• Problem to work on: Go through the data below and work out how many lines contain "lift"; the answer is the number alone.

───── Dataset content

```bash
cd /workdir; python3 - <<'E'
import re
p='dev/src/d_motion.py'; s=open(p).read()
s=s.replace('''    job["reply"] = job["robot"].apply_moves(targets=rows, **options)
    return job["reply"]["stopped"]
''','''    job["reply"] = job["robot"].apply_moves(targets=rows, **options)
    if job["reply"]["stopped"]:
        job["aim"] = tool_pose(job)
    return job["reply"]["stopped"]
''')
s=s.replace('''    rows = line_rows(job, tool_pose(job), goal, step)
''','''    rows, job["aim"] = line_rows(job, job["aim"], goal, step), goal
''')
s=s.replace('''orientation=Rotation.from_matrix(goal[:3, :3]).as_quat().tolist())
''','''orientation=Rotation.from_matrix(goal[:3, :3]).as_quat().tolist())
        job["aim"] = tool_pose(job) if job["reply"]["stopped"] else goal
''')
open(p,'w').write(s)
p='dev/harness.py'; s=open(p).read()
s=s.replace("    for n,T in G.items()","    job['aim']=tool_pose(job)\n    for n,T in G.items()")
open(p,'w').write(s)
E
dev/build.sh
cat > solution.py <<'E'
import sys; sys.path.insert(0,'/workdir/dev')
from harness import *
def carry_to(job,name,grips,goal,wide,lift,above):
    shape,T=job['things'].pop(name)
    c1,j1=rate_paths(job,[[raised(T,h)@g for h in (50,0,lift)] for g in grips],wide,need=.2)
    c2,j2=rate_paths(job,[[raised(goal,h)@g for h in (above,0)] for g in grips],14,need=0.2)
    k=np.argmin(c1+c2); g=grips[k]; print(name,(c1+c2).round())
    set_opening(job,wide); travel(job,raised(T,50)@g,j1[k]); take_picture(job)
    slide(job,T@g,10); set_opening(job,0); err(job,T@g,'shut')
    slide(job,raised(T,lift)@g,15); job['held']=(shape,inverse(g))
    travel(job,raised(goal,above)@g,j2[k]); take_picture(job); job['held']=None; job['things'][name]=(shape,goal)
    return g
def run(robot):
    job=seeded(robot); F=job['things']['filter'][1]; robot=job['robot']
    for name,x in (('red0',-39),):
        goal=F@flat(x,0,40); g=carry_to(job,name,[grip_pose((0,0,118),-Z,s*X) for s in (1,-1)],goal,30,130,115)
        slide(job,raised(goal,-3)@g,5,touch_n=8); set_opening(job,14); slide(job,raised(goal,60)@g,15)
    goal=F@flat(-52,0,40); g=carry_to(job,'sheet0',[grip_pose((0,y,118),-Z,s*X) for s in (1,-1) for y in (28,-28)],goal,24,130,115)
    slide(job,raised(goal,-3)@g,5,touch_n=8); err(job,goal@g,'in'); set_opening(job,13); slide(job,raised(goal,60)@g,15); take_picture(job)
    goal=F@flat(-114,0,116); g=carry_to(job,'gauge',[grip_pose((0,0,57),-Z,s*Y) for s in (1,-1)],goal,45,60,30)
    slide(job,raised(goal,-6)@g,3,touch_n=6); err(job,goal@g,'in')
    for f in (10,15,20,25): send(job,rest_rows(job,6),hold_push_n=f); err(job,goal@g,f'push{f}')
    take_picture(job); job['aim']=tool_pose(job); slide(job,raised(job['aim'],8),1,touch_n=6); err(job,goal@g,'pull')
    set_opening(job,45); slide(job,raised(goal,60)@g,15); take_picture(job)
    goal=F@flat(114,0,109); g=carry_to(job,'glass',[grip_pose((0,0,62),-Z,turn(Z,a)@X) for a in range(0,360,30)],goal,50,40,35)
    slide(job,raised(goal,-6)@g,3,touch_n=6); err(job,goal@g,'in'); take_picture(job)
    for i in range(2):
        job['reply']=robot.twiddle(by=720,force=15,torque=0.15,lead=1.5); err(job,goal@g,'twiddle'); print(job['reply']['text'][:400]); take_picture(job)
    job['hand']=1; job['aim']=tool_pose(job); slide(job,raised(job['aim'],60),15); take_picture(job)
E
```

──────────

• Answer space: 3